So called non-ETS emissions, covering some 55 per cent of the EU's total greenhouse gas emissions - deriving from transport, buildings and agriculture - must be reduced by 40 per cent. 

ETS is currently under full discussion in the European Parliament, with Ian Duncan's recent ITRE committee report. Now, the much awaited ESD proposal from the European Commission should make the ESD-targets legally binding for member states.

In doing so, we must practice what we preach and deliver on our Paris COP21 commitments. The initial target of limiting greenhouse gas emissions was based on the Intergovernmental Panel on Climate Change (IPCC) scenario to keep global temperature increase under 2°C. But the Paris agreement has sharpened that target and states that it should now be "well below" 2°C.

It is no secret that a target of 1.5°C is preferable. When the figures change, ambitions must change accordingly. This can be done by introducing the ratchet mechanism into the structure of our policy framework, and the legally enforceable components of the ESD package. In this way, we can install commitment cycles and increase ambition when needed.

Ratcheting was also used in the Paris agreement for the so-called Intended Nationally Determined Contributions (INDCs) in which countries determined their contributions.

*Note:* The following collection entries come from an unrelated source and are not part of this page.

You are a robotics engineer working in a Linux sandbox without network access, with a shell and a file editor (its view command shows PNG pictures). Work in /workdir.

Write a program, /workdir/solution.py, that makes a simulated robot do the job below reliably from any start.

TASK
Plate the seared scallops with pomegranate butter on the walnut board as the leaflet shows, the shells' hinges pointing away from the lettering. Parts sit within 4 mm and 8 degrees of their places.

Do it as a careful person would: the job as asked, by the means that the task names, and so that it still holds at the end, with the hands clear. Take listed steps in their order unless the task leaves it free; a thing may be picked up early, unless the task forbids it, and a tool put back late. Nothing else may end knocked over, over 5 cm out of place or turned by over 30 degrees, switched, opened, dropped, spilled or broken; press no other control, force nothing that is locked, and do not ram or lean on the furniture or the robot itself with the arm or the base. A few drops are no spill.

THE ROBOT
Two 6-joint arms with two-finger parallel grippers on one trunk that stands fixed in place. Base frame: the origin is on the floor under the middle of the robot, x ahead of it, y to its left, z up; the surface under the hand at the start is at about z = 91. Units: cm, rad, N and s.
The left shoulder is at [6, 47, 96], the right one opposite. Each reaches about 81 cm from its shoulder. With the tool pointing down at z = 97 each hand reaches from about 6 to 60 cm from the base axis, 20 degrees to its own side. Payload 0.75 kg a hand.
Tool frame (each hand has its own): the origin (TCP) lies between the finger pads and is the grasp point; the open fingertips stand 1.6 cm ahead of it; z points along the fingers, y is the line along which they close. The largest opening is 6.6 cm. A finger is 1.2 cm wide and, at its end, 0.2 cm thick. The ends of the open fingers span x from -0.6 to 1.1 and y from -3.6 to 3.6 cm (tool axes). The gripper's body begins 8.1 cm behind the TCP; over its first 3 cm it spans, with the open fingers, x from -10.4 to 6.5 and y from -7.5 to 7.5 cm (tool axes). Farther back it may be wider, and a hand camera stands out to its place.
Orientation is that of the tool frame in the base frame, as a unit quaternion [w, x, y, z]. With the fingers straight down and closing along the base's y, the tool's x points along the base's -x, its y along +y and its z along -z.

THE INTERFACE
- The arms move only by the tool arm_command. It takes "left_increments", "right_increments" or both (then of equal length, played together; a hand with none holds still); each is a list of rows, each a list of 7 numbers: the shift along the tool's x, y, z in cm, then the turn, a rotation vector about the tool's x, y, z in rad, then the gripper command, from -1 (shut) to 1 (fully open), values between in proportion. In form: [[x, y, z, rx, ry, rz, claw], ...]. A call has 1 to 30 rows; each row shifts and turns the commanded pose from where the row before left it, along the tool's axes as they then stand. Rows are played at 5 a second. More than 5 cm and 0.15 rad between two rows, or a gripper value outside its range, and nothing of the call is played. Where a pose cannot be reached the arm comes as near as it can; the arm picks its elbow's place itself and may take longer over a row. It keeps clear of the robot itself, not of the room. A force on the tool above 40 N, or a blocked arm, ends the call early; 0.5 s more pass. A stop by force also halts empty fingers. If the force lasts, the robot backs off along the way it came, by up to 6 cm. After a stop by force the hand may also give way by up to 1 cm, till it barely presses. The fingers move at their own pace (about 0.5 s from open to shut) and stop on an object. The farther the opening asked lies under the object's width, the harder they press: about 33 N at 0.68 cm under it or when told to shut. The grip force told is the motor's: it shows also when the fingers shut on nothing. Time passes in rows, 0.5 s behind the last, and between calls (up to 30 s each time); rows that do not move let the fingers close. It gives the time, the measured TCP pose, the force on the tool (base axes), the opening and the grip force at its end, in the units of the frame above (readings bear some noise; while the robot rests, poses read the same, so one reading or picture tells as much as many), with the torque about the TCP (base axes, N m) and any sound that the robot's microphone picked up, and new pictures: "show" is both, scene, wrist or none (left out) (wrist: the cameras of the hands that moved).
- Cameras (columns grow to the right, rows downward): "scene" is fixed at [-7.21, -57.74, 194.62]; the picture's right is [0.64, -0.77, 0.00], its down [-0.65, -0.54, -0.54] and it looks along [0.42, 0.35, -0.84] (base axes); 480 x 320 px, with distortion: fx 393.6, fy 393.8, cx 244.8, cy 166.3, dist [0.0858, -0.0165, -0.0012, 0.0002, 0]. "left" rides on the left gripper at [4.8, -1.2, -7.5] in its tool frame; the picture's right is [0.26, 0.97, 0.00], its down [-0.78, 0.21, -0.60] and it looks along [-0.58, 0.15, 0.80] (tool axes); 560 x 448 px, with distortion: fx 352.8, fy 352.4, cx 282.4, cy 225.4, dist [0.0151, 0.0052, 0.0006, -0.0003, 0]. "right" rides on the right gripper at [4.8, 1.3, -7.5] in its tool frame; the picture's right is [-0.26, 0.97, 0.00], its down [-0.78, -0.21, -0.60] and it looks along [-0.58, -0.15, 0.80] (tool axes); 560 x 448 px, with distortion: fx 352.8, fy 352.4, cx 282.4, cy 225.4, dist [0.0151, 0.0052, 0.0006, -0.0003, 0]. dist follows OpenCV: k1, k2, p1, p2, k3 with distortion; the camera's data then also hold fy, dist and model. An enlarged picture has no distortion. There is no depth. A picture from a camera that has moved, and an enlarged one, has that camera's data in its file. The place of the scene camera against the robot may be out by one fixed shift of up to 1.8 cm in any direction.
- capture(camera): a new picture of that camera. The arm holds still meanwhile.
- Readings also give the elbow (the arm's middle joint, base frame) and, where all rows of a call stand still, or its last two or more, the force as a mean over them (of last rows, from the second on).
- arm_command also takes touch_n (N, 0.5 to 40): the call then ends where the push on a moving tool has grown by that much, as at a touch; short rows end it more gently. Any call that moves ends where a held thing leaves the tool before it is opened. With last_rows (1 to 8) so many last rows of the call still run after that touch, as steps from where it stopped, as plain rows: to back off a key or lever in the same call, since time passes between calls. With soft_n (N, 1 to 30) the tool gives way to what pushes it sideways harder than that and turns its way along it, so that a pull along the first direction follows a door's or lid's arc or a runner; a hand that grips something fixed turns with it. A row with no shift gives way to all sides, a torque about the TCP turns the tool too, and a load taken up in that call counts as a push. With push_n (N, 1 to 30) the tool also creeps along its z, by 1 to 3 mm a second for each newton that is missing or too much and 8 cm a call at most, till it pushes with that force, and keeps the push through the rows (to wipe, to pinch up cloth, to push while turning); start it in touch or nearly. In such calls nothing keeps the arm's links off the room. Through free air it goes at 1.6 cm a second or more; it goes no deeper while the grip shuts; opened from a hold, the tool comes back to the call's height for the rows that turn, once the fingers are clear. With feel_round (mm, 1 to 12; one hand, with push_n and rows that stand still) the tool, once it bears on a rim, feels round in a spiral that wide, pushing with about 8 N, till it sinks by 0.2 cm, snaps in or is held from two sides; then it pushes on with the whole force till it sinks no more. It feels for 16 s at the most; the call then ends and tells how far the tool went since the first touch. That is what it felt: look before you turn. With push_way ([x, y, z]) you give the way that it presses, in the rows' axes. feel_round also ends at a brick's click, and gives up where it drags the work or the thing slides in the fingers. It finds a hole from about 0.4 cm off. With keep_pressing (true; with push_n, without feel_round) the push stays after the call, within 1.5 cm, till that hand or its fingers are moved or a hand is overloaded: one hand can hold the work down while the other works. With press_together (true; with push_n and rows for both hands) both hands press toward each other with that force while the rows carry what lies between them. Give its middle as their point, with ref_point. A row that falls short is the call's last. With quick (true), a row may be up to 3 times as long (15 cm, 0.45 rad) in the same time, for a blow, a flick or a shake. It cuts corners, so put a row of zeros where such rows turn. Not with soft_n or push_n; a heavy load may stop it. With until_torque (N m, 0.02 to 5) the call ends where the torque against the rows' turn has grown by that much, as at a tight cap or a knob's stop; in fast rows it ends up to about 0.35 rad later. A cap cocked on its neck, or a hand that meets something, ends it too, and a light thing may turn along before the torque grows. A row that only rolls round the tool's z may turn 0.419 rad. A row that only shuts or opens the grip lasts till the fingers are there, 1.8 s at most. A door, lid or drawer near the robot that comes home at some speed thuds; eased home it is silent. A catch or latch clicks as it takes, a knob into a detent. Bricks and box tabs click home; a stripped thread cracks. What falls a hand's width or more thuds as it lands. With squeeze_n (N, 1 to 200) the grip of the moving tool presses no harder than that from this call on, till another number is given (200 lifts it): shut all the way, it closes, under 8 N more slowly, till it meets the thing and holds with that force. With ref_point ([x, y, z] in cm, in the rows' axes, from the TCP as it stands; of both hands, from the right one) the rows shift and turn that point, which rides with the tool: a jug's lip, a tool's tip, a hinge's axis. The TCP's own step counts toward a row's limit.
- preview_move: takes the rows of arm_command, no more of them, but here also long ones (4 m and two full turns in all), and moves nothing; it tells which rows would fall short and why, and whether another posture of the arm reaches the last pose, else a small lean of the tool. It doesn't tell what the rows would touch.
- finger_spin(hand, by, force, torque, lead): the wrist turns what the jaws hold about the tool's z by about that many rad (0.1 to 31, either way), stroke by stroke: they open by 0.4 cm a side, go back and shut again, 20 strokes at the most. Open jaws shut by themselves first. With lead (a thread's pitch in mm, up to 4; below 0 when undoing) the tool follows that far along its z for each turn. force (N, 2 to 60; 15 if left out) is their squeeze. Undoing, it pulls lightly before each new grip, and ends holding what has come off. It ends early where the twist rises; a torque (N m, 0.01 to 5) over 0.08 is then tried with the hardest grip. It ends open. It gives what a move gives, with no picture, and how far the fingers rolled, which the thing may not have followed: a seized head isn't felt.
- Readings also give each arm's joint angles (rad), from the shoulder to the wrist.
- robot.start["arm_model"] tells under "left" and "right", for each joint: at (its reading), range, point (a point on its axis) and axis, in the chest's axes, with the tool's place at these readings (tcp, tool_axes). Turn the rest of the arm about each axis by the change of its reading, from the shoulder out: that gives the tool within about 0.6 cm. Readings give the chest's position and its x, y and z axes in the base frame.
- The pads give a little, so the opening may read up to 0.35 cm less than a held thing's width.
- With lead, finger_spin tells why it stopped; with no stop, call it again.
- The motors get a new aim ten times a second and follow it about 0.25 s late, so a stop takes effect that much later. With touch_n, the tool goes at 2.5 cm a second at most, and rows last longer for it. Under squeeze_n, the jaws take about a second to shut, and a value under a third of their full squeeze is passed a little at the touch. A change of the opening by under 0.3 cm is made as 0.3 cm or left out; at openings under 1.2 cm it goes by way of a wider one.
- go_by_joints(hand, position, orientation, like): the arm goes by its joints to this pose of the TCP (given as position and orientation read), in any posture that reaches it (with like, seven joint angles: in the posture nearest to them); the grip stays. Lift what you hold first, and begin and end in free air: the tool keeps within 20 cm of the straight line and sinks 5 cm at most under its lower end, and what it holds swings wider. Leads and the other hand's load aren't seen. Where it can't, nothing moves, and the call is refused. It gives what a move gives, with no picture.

If, after the stock taking of national contributions, extra reduction measures are agreed upon at the international level, these must also be translated into more ambitious ESD targets.

In order for the ESD package to be effective, and to help member states reach their targets, the European Commission must underpin it with policies and measures at community level to help reduce transport, agricultural and buildings' emissions.

The energy savings potential in buildings, and their possible contribution to reaching our climate goals, is huge. Forty per cent of our final energy is used in buildings; that's 36 per cent of total CO2 emissions.

The largest chunk of energy used in a building goes in heating and cooling. Lowering the energy demand in buildings is one of the fastest and most cost-effective ways of reaching our climate goals, while, at the same time, boosting energy security and creating jobs. 

Therefore, we need clear and ambitious measures for tackling our building stock and improving our heating and cooling systems. These need to be imbedded when revising the energy efficiency directive, the renewable energy directive and the energy performance of buildings directive, all in the pipeline for the months to come.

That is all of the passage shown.